07/12/2021 às 10h23min - Atualizada em 07/12/2021 às 10h23min

​O silêncio e a subserviência

Os maiores parceiros da corrupção

Filosofia na Veia
Foto: Ilustração Web.


Dando continuidade ao comentário da semana passada retorno à Michel Foucault em sua penetração no universo do cárcere, quando descortinou toda a insuficiência das leis e regulamentações que chegaram com os ventos da modernidade, entendeu que toda a modernização da visão de encarceramento, que a partir dali deixava de ser punição e vingança para se tornar um processo de reeducação dos transviados da moral social, se perde no silenciamento, protegido pelas quatro paredes do cárcere.

Essa “liberdade”, de adaptar as práticas à legislação, distancia cada vez mais o mundo legal do mundo real, ou seja, corrompe o funcionamento estabelecendo uma “norma”clandestina, que substitui a lei, sem revelar suas inconsistências, se for o caso, ao legislador, em nosso caso um poder da República.

Isso traz um grande prejuízo à sociedade uma vez que estabelece uma prática regulada, à revelia daquela que foi exaustivamente pensada, discutida, avaliada, negociada e por fim aprovada como ideal, possível ou devida.

O serviço público executivo, coordenado pelos governos, deveria ser somente um instrumento de articulação da burocracia no Estado, mas as pessoas que o compõem, desde os autos escalões até aqueles mais próximos ao chão do mundo,invariavelmente “estabelecem” rotinas, vinculadas às suas interpretações das leis e da forma de funcionamento da máquina pública.

Essas rotinas perduram e se tornam heranças que passam de servidor a servidor, muitas vezes por um comportamento automatizado.

Ao final da década de 1980, no florescimento da democracia, logo após a constituinte, participei de uma administração pública em que o chefe de governo estabeleceu um prêmio aos servidores que derrubassem todo “não pode” estabelecido. A experiência foi fantástica, muitas dessas negativas faziam parte de uma herança recebida de servidores mais antigos e praticadas por todos, sem uma verificação de seus valores, inclusive legais.

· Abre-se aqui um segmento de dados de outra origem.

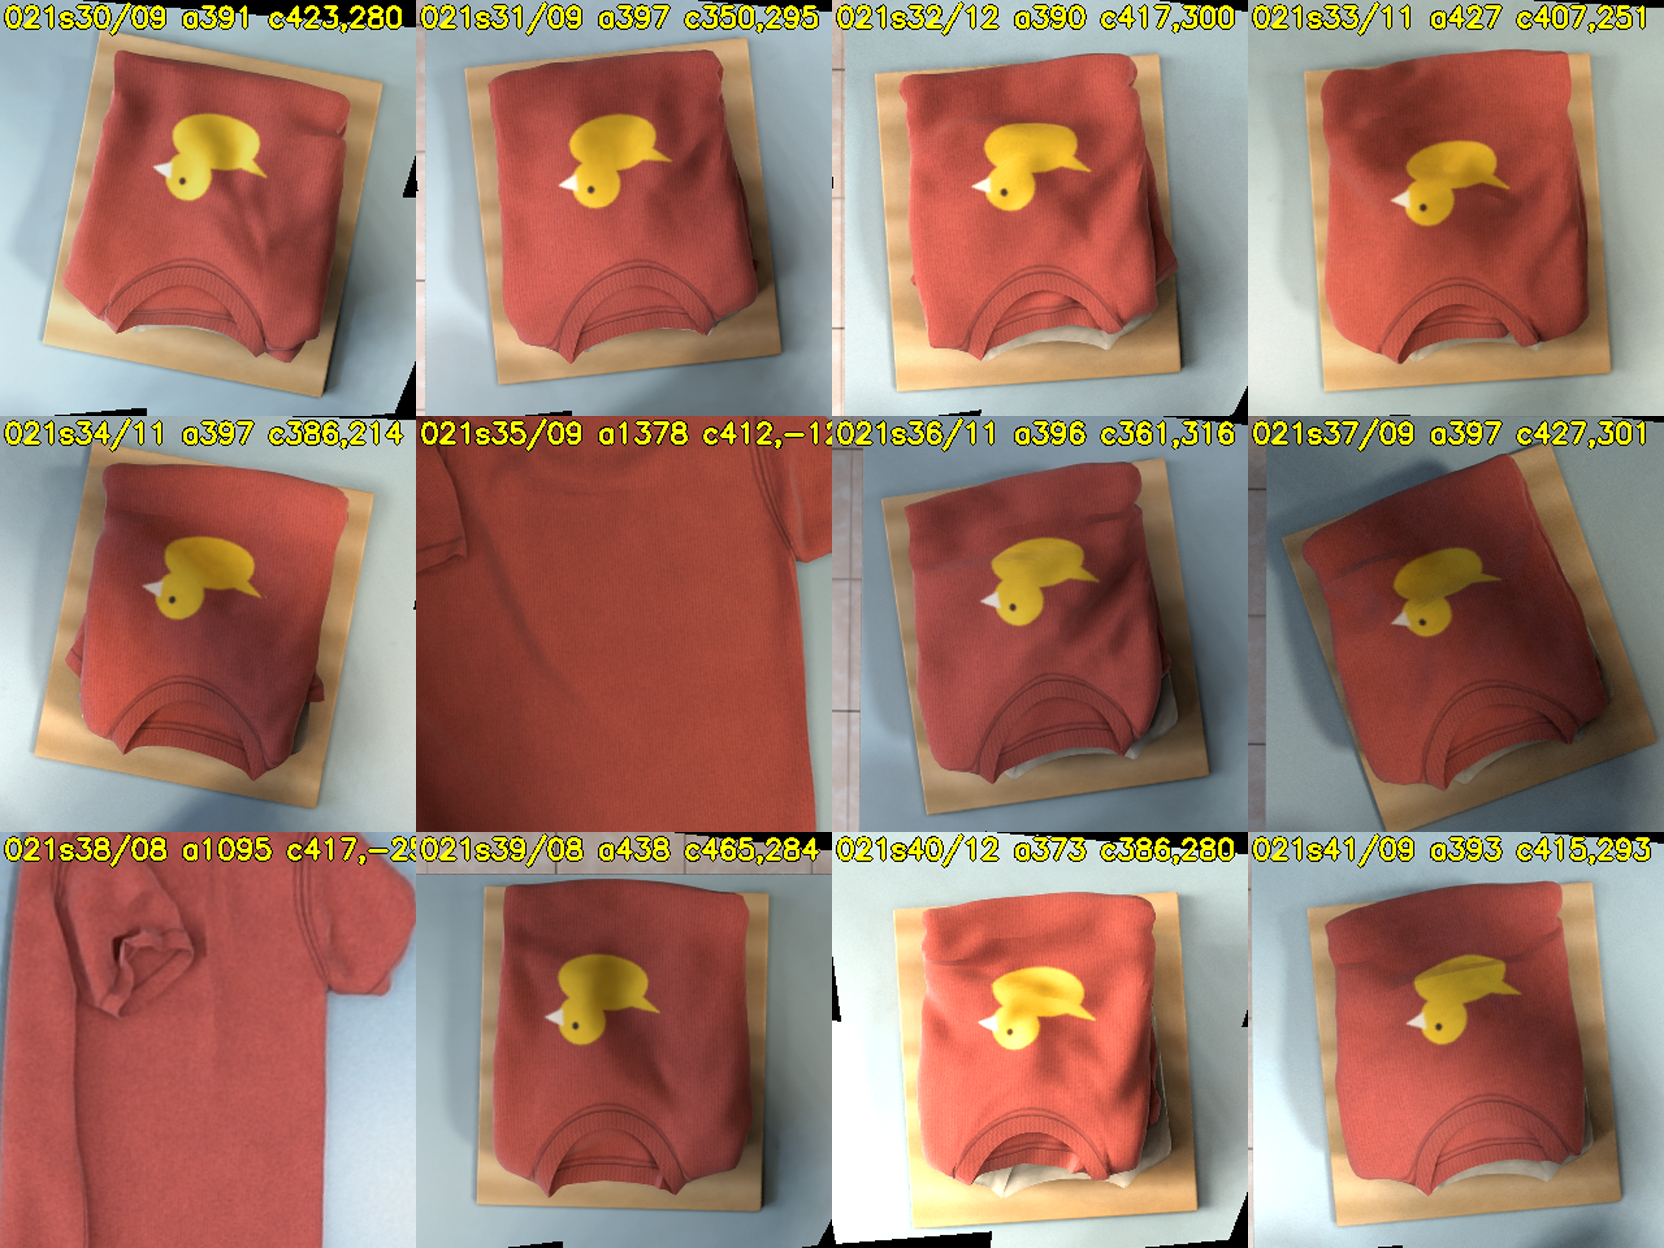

Esses ajeitamentos ocorrem, comumente na sociedade e no serviço público,contudo, no cárcere, chega a tomar sentido de selvageria humana, uma vez que se trata da vida de pessoas que estão subjugadas ao Estado, mas que percebem suas vidas, efetivamente, nas mãos de outras pessoas, essas outras se sentem soberanas em suas atitudes,e estão sempre protegidas  “no silêncio das quatro paredes” citado por Foucault. 

Essa postura, que resisto a enxergar como cultural, traz um enorme prejuízo para toda a sociedade, por que todo o avanço que o conhecimento e acúmulo de discussão - nos fóruns de pessoas voltadas ao entendimento das questões concernentes ao trato público - se perde na prática do chão do mundo, passamos a viver duas realidades, uma legal e outra real, como se não houvesse conflito e assim, impossibilitando tanto a adequação da legislação, se necessária, quanto sua efetiva aplicação, se apropriada.

Também não posso deixar de ressaltar a deterioração da função educativa do Estado com seu cidadão e, fundamentalmente, com aquele que foi encarcerado por agir em desacordo com a lei. Afinal, se o Estado, por meio de seus representantes, descumpre a lei, transparece a elecomo corrupção e hipocrisia, o Estado como instituição,lhe cobrar o cumprimento.

Problemas dessa magnitude, envolvendo vidas, definindo subjetividades, estabelecendo ilhas de compreensão,precisam ser erradicadas de nossa cultura para crescermos enquanto nação.

Por fim deve ser encarado como corrupção do Estado pelo indivíduo, toda vez que este, na função pública, alterar a aplicação da lei e cabe a toda a sociedade fiscalizar intransigentemente a corrupção.